М. Фуко: Я хотел бы внести небольшое историческое уточнение. Не знаю, способно ли оно повлиять на обсуждение проблемы. Как и Донзело, я думаю, что на самом деле правовые категории «исключения» обычно находят соответствие в медицине или клинике. Безусловно, нас вводит в заблуждение то, что правовые термины, по определенным причинам, практически неизменны и постоянны, тогда как клинические категории, наоборот, относительно нестабильны и быстро обновляются. Действительно, понятие трудновоспитуемого появилось сравнительно недавно, что, однако, не означает, что судебно-медицинское удвоение, а также оформление правового понятия в категориях клиники — явления недавнего прошлого, поскольку до «трудновоспитуемых» существовали «дегенераты», а до «дегенератов» — «мономаньяки», и все эти понятия являются как правовыми, так и медицинскими. Зато я считаю, что на Западе в XV в. началась грандиозная полицейская отбраковка населения, представлявшая собой охоту на бродяг, охоту на нищих, охоту на бездельников; подобная практика отбора, изгнания, полицейского заточения оставалась вне действия правовой и судебной практики. Парижский парламент в течение нескольких лет обязан был поставлять полиции парижских бродяг и нищих, но очень скоро его освободили от этой обязанности, и нужды полиции фактически обеспечивались институциями и органами, не имеющими ничего общего с обычным правовым аппаратом. Далее, в начале XIX в. вся полицейская практика социального деления находилась в подчинении у суда, поскольку в наполеоновском государстве полиция, право и пенитенциарные органы объединяются между собой, и в тот самый момент, когда эти практики объединяются с судебной, т. е. полицейской, практикой, в тот же момент, чтобы оправдать и усилить их, придать им иное звучание (но не для того, чтобы придать им иное прочтение), возникают новые психологические, психиатрические и социологические категории.

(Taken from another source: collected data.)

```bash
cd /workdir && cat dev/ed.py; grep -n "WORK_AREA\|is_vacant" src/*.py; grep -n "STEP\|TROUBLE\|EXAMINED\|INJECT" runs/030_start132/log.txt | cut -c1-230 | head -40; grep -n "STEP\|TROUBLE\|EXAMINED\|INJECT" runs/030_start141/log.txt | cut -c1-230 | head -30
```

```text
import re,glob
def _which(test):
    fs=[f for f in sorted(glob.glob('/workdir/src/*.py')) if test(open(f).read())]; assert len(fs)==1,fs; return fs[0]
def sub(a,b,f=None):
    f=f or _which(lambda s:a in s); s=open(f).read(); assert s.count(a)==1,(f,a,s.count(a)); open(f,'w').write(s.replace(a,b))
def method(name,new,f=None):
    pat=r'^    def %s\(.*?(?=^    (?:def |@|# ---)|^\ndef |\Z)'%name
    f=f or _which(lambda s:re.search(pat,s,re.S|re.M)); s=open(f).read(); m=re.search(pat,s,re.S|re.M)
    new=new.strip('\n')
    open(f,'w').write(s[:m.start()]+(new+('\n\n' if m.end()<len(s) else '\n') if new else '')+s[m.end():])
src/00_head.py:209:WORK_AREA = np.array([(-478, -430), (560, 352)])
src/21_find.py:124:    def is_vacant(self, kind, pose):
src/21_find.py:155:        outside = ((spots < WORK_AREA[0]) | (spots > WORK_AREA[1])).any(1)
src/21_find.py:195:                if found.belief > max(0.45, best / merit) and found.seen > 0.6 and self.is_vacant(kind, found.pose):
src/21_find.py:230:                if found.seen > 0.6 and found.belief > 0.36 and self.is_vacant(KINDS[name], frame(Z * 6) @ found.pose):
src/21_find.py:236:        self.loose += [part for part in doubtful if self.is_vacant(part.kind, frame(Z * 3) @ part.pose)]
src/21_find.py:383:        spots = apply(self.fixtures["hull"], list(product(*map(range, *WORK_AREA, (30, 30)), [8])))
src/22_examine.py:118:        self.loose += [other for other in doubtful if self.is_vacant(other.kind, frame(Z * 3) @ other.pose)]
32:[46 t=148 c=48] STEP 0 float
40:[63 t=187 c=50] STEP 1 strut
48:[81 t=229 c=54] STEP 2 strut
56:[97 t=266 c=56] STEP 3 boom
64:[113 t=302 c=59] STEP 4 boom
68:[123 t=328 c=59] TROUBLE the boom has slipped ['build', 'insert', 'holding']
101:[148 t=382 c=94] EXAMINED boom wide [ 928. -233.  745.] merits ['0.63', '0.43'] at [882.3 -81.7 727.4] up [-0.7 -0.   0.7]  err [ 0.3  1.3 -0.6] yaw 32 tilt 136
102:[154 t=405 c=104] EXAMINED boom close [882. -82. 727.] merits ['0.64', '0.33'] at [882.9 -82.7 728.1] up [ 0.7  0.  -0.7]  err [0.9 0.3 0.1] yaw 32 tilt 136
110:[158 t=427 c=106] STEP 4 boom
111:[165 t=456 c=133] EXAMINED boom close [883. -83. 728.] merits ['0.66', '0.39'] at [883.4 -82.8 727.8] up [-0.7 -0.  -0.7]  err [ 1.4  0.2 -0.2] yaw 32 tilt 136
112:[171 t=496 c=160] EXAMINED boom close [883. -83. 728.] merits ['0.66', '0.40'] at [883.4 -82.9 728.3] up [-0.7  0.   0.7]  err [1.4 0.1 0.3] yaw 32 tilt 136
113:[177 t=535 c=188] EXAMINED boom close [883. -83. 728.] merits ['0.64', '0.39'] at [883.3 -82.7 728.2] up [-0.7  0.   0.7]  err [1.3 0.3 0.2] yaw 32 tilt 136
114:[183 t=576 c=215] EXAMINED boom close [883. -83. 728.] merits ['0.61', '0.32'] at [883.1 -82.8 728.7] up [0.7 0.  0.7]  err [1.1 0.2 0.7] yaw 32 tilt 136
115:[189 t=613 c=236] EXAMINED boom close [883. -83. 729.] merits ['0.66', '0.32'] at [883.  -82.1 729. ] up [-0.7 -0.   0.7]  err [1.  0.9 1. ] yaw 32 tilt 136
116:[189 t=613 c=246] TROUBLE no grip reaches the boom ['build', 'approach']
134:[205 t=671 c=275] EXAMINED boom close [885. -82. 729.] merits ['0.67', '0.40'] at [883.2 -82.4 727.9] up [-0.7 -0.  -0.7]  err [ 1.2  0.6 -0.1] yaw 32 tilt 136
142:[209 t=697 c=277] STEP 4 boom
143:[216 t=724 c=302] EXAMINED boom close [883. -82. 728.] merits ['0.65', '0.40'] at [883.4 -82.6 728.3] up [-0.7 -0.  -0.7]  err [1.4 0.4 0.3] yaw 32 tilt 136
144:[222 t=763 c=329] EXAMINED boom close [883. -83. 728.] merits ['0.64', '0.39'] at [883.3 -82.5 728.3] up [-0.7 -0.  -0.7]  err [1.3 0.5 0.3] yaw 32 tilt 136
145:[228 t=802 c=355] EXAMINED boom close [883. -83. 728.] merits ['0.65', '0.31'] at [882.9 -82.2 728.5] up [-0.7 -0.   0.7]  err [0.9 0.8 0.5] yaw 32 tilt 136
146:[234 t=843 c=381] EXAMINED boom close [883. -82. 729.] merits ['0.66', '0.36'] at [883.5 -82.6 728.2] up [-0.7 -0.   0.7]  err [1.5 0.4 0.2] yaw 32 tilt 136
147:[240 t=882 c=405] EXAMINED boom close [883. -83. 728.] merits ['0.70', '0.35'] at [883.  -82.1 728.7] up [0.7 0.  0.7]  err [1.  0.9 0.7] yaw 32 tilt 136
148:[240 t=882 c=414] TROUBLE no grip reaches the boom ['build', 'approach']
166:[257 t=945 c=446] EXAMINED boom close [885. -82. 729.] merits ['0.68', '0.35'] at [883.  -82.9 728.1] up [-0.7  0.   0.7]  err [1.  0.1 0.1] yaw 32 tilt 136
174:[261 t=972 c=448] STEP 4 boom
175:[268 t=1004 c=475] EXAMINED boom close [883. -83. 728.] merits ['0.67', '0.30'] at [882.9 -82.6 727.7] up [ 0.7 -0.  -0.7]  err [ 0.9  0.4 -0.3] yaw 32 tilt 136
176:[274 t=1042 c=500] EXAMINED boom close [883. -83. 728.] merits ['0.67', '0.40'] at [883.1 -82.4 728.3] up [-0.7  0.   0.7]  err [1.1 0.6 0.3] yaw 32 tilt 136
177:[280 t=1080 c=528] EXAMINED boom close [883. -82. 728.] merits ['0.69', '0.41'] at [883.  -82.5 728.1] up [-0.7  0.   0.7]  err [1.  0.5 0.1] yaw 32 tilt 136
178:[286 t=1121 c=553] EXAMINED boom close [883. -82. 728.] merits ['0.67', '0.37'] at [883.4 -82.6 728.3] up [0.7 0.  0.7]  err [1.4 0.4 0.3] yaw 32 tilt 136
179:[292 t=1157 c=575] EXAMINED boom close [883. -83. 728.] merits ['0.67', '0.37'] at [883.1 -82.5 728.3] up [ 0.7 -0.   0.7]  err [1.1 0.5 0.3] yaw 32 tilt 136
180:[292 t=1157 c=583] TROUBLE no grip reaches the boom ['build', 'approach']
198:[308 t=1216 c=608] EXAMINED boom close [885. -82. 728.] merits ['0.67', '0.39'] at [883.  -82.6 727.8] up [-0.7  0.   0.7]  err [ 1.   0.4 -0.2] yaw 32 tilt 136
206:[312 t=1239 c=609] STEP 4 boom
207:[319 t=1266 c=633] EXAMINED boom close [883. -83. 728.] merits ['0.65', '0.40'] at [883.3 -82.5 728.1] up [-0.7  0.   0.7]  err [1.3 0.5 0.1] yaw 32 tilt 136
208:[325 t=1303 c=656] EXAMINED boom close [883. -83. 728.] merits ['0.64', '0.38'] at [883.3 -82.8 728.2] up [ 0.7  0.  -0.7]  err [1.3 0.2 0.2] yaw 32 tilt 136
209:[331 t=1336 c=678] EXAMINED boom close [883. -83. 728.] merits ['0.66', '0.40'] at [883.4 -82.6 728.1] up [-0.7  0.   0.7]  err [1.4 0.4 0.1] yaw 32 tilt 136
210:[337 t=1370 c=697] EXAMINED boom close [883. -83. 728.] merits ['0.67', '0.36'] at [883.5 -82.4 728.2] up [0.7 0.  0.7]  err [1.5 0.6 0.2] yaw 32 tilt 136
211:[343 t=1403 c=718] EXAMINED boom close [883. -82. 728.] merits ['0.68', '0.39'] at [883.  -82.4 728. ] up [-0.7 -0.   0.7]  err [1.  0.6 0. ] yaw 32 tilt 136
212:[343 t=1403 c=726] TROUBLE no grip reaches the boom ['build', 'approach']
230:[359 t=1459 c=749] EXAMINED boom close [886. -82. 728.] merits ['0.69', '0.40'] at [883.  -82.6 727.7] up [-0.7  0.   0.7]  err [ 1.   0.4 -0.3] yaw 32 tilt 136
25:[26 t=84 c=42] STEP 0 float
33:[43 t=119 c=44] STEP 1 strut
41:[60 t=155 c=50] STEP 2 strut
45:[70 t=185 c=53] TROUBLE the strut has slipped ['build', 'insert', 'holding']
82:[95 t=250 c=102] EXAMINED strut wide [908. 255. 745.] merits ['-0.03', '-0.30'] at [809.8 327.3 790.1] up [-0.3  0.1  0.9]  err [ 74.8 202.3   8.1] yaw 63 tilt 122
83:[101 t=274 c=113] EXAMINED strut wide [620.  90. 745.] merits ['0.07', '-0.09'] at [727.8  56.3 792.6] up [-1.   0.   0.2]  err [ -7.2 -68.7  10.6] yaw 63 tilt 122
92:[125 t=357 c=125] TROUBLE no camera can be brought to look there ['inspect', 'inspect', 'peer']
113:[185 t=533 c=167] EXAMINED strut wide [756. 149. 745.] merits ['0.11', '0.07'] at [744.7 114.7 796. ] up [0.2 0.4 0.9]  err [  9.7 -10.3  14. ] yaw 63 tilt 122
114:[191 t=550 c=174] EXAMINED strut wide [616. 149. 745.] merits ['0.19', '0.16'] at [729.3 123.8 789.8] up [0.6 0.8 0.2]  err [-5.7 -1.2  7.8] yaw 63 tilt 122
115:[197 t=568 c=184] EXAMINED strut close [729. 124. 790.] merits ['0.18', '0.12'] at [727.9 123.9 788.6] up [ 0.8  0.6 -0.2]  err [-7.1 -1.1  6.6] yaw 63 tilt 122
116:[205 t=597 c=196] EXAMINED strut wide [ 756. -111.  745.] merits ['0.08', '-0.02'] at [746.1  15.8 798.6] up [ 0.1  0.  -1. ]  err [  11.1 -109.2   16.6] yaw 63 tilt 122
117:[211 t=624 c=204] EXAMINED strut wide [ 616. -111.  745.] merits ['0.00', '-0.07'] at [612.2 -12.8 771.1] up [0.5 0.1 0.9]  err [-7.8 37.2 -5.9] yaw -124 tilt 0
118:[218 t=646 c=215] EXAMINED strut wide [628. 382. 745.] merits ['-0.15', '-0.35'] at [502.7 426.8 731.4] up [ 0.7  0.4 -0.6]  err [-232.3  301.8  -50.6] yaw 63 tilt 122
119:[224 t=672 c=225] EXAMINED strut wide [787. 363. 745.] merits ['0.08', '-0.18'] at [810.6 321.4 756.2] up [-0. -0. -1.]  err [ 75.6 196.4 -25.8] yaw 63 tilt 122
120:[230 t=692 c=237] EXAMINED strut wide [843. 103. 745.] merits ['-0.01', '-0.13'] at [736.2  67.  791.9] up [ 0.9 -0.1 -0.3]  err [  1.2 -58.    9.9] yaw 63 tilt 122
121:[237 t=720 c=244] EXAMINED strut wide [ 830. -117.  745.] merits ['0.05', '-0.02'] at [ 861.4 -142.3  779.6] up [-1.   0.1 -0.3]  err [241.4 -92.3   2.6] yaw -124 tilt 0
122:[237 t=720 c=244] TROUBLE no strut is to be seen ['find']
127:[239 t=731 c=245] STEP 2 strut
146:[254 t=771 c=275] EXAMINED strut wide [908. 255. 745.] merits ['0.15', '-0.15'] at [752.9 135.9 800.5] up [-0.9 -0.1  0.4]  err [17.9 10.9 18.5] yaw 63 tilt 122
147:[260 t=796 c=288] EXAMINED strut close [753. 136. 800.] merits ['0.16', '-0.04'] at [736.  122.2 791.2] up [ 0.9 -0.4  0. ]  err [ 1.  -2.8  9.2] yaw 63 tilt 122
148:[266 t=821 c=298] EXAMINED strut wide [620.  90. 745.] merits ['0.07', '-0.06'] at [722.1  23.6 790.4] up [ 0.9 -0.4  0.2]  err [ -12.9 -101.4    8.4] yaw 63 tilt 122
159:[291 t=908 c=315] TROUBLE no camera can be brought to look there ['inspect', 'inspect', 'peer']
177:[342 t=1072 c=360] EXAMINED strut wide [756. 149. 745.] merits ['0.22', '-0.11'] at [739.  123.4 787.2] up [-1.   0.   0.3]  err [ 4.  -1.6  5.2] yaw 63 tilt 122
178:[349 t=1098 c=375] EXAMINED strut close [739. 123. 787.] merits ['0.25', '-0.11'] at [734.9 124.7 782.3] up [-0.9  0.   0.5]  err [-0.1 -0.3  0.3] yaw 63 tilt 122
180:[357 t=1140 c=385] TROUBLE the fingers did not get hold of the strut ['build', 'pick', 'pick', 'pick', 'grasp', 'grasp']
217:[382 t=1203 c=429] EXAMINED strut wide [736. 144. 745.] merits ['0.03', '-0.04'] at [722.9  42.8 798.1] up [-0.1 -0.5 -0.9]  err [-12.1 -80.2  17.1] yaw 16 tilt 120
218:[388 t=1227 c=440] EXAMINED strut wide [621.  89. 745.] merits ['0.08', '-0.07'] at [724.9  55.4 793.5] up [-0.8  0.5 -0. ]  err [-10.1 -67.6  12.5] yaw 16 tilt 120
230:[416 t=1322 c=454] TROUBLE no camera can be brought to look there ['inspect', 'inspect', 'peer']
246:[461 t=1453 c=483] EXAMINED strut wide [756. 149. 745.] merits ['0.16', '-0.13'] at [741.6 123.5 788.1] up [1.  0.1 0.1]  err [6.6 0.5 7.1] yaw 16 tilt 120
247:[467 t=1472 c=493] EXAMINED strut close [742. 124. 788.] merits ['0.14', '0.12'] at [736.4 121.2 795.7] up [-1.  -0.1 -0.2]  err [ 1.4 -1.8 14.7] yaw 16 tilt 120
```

П. Мейер: Тогда, однако, возникают два замечания: как представляется, различие между сегодняшним трудновоспитуемым и тогдашним дегенератом состоит в том, что дегенерат не требует целого созвездия специалистов по контактам с населением, по перевоспитанию, реабилитации и т. д. С другой стороны, вы говорите, что сначала возникли карательные органы, которые потом были усилены психиатрическим аппаратом; на самом деле не находятся ли они в обратном отношении?
M. Фуко: Я совершенно с вами согласен. Определенно взаимодействия между уголовным правом и психиатрией, между правом и психологией сильно изменились за последние сто пятьдесят лет, однако я все равно полагаю, что эти взаимодействия вышли из лона социальных практик, т. е. разделения и изгнания, что они произошли от полицейских практик, интегрировавшихся в правовой универсум с относительным опозданием. Когда вы говорите: сегодня есть специалисты, обязанные заниматься трудновоспитуемыми, а вот дегенератам не уделялось внимания, — вы совершенно правы. Однако в 1820-1830-е гг., во время появления крупных тюрем и крупных психиатрических больниц, когда суды присяжных имели дело с такими преступлениями, как убийство отца или ребенка, присяжные оказывались в затруднительном положении: им приходилось выбирать между тюрьмой и лечебницей, двумя практически равнозначными вариантами. Проблема состояла в следующем: любым способом человека необходимо было заточить; какое заточение более надежно: в тюрьме или в лечебнице? Взаимодействие между медициной и полицией появилось очень давно.
П. Мейер: В своей работе об образе безумия в представлениях «не сумасшедшего» населения я был вынужден констатировать, что многие люди расценивают себя как потенциальных душевнобольных, и был поражен этим. Без сомнения, в этом сказывается распространение психоанализа. Но приходится также констатировать, что, поскольку этот новый образ безумия сочетается с желанием «клиницизировать» социальное, он формирует новый способ распределения властных полномочий.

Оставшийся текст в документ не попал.